Died. William James Arkell, 74, onetime owner of Judge and Leslie's Weekly, which he sold in 1905, founder of George Washington Coffee Co., turf man, brother of President Bartlett Arkell of Beech-Nut Packing Co.; in Los Angeles. Legend is that he once staked Leslie's Weekly against $150,000 on one of his horses, won his bet.
Died. Edson L. Pease, 74, vice president and director of the Royal Bank of Canada, onetime president of the Canadian Bankers Association; of apoplexy; in Nice, France.
Died. James Isaac Buchanan, 77, president of Pittsburgh Terminal Warehouse & Transfer Co. and River & R. R. Terminal Co., director of many a utility concern, onetime Sovereign Grand Inspector General of the Scottish Rite, longtime member of the Supreme Council of the Scottish Rite, holder of other Masonic offices; from a fall on an icy pavement; in Pittsburgh, Pa.

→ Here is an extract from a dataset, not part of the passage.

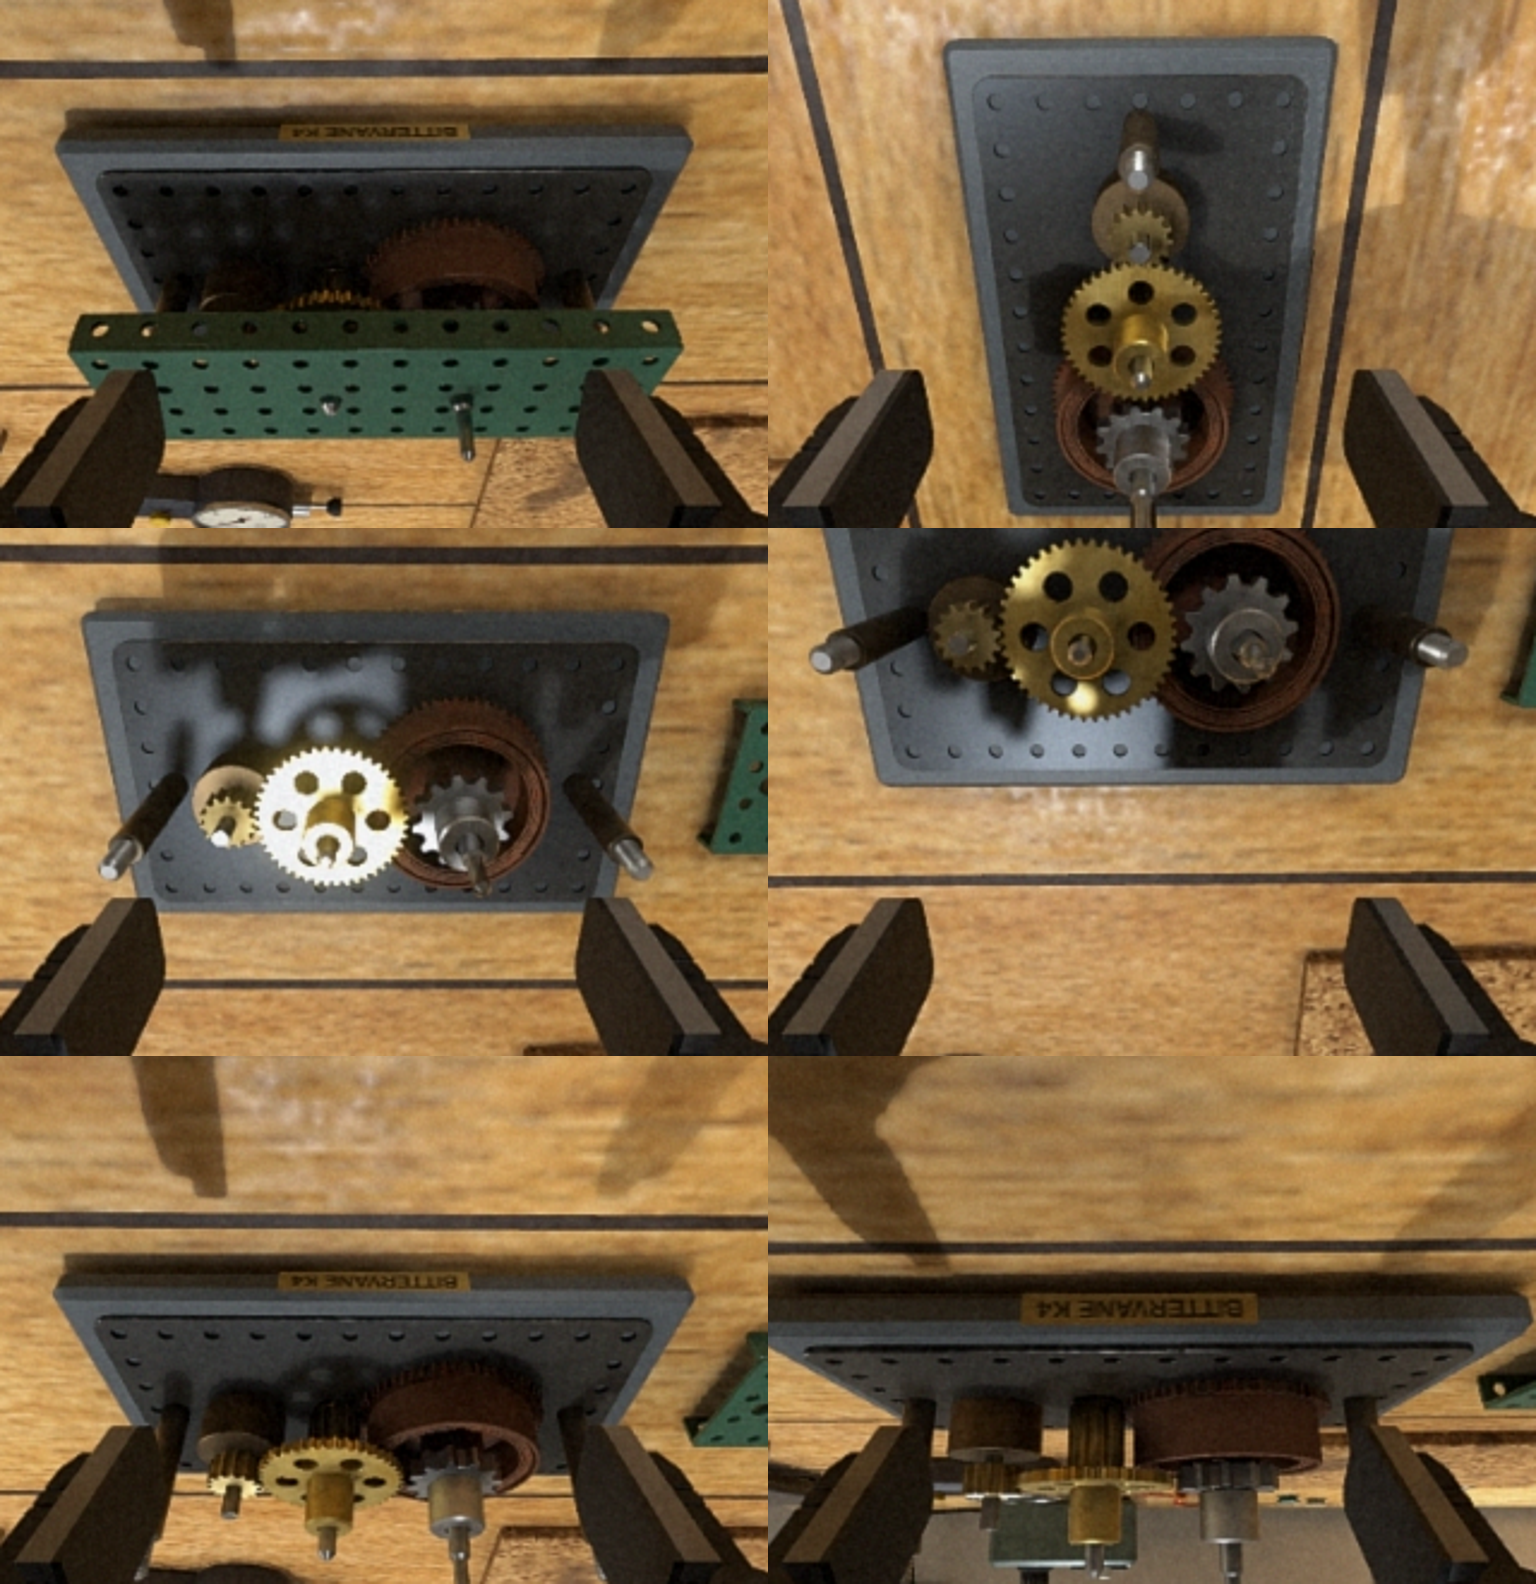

Died. Joseph Jacques Cesaire (beloved "Papa") Joffre, 78, Marshal of France, "Victor of the Marne," at Paris; of arteritis (TIME, Jan. 5). At the supreme moment on the Marne, Sept. 6, 1914, he issued his immortal command:
"Soldiers!
"At this moment, when a battle is about to begin upon the result of which the salvation of our country depends, no one must look behind. All must unite to attack and repel the enemy. Any troops finding themselves unable to advance further must hold their ground at all costs and must fight until death. No retreat!"
Over Joffre's body last week four generals mounted guard, but his simple grave was dug in his own garden, by his gardner.
Died. Unalaska, 5, lead husky in one of the dog teams of the Byrd Antarctic expedition ; killed by a hit-&-run driver while being exercised during a tour with other Byrd exhibits; in Monroe, La.